How A Meltdown Can Help You Manage A Craving

Have you ever seen a little kid melting down in the grocery store? Begging for candy or some other treat…imploring Mom or Dad to give them what they want….NOW!!!! Have you ever felt a bit like that toddler when you’re hit with a food craving? You want something, you want it now, and your brain will not settle down until you get it. Sometimes that urge can be overwhelming, but you can train your brain to manage cravings, just like a parent can train a child not to melt down every time they impulsively want a toy or a treat. Here’s how it works…

As a mother, I learned (not as quickly as some!) that a screaming, demanding toddler can best be managed with acceptance. One could almost call it feigned indifference. There’s not much point in arguing, reasoning, begging, bribing, cajoling, or (heaven forbid) giving in! The best approach to help a child move past a melt down is to calmly accept the situation and wait it out. By neither escalating, nor giving in, the toddler begins to learn that a temper tantrum does not result in the desired toy, treat, or attention, and is not worth the drama.
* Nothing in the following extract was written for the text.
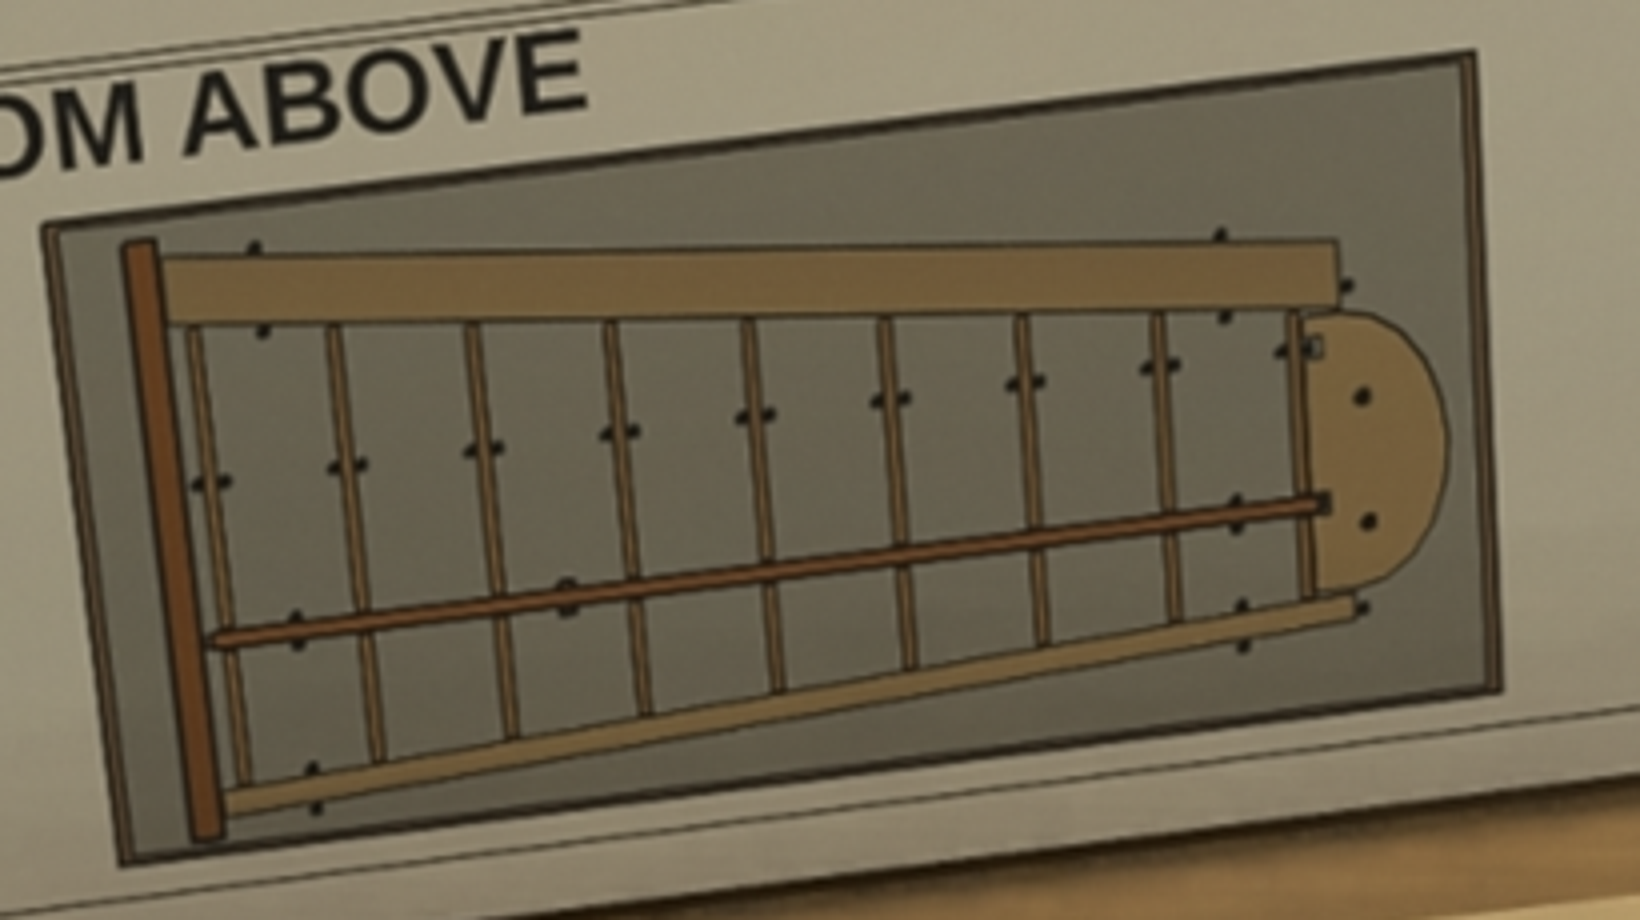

A temper tantrum will eventually wind down. Without reinforcement (giving in), the temper tantrums happen less often. So it goes with your own internal melt down over wanting a treat. Not giving into a craving or an urge may be as possible as surviving your child’s melt down. It’s not fun, but it’s manageable, and each time to observe it calmly without acting on the urge, you train your brain not to eat impulsively.

When hit with an urge or a craving, you might think to yourself, “I see you…I hear you…I understand you’re trying to get my attention. Although I’m aware of your presence, I don’t need to act on this urge. I don’t need to give in.” Just like you’re not giving in to your child demanding something in a store, you’re not giving in to your brain demanding a treat right now.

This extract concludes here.